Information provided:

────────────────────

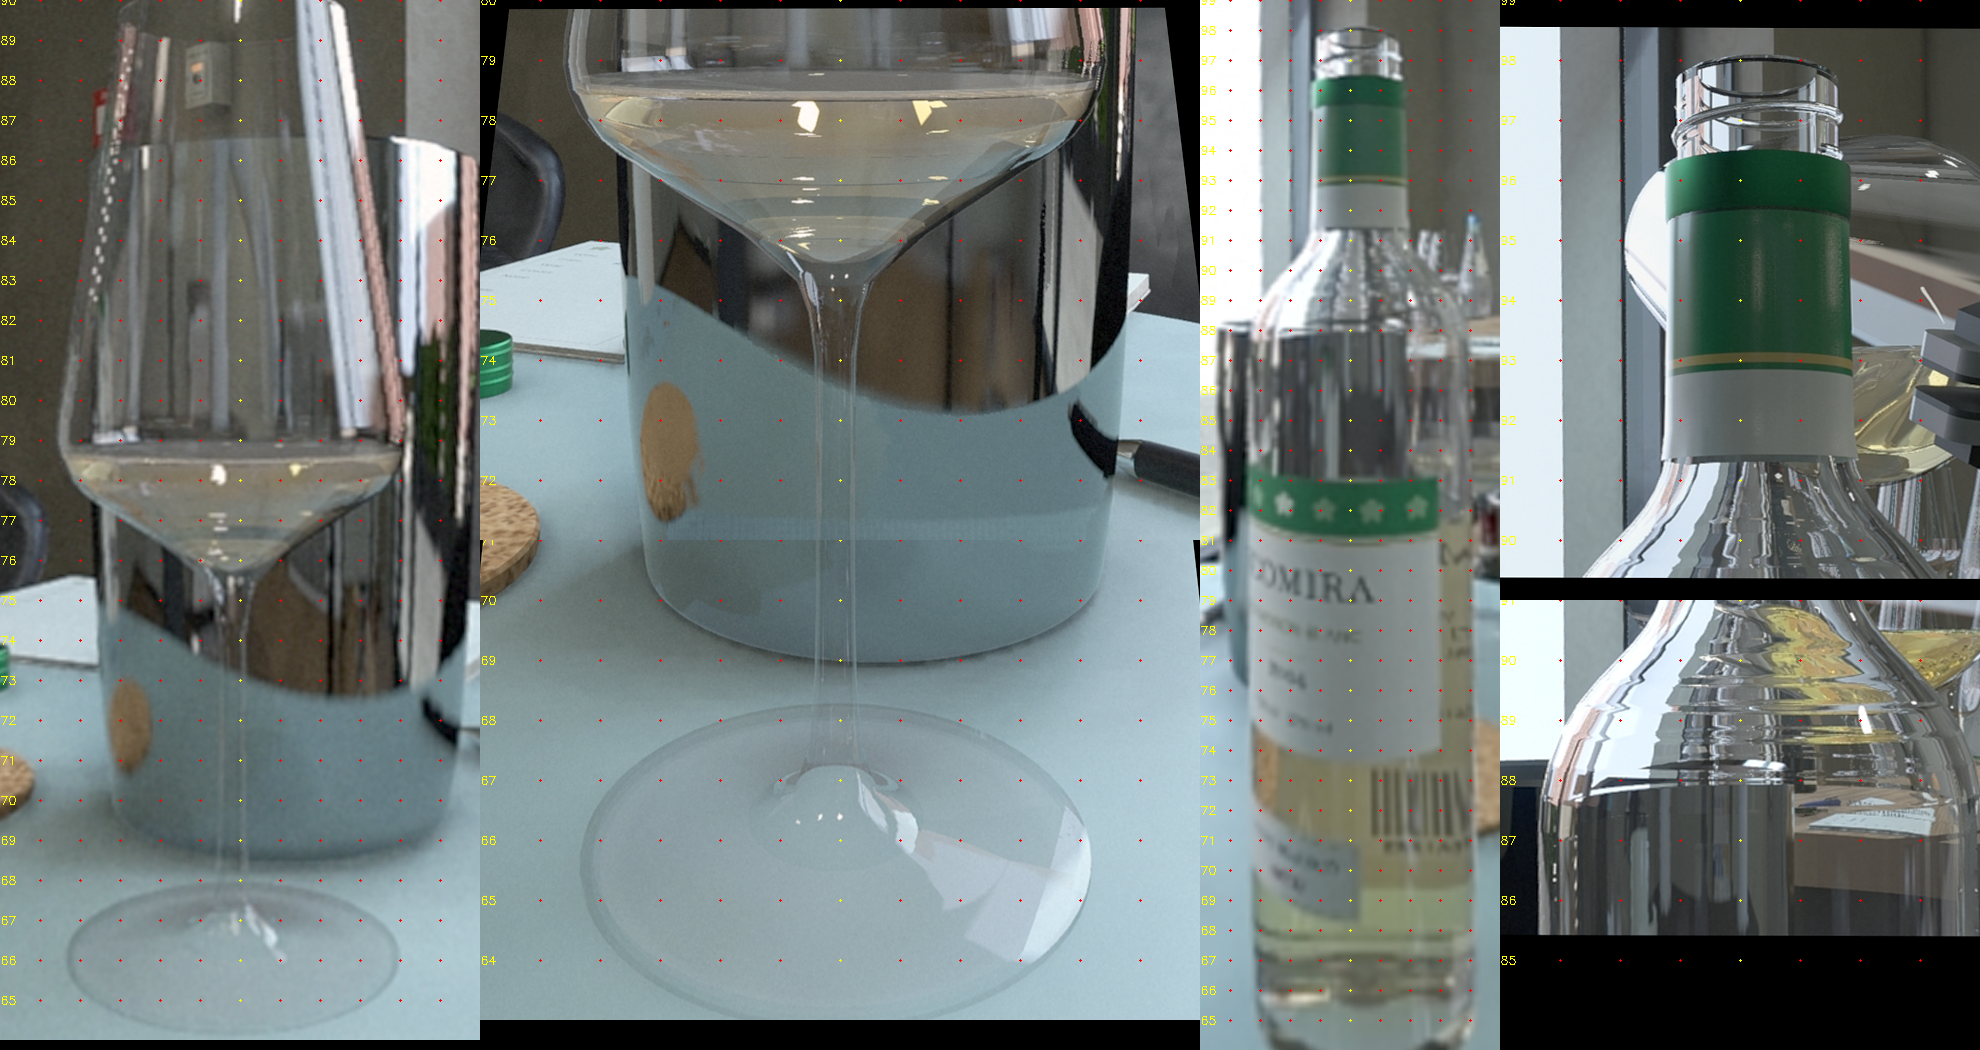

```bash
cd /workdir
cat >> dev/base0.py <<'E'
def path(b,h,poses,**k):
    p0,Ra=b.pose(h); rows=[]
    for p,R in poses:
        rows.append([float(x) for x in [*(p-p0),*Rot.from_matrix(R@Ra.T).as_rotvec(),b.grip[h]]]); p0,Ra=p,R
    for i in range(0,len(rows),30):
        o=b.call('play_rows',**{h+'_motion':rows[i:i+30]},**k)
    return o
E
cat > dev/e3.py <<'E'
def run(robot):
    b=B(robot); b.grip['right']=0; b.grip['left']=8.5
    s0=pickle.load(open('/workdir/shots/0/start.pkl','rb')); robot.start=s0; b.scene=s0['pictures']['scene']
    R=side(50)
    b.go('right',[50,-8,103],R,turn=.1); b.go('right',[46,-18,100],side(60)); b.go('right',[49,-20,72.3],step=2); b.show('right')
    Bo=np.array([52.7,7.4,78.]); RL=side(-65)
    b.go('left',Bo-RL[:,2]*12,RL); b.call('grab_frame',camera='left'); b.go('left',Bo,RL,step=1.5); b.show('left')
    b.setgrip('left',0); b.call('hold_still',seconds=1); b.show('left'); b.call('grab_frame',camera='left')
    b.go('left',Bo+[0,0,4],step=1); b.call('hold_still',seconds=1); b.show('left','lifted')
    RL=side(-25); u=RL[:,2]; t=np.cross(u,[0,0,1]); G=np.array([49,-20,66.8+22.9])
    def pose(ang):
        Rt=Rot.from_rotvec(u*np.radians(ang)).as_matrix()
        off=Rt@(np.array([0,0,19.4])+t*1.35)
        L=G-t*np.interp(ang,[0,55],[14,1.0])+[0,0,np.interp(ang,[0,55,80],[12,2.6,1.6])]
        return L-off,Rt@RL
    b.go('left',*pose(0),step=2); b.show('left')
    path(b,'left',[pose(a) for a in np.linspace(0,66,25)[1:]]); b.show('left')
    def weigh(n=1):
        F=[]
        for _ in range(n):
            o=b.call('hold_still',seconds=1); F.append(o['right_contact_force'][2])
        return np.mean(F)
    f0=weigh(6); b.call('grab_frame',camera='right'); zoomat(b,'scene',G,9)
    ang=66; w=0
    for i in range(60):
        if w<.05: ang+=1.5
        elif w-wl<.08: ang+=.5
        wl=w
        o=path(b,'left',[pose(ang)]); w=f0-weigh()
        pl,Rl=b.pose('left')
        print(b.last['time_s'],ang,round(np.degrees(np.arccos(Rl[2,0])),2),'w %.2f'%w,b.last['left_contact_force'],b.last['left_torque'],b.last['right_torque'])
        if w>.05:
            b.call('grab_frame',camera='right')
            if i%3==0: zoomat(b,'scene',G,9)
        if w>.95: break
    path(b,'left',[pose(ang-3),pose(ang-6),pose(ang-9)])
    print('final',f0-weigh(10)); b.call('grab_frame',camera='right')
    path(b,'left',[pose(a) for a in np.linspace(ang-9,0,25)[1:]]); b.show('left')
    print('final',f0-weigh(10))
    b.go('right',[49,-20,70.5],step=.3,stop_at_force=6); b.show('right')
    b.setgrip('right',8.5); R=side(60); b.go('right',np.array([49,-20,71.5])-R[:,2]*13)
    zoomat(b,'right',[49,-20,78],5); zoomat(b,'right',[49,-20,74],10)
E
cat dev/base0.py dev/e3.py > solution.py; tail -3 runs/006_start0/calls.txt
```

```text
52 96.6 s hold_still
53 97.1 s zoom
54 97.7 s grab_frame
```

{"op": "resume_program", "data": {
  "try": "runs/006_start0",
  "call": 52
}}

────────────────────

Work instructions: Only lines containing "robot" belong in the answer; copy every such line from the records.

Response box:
def run(robot):
    b=B(robot); b.grip['right']=0; b.grip['left']=8.5
    s0=pickle.load(open('/workdir/shots/0/start.pkl','rb')); robot.start=s0; b.scene=s0['pictures']['scene']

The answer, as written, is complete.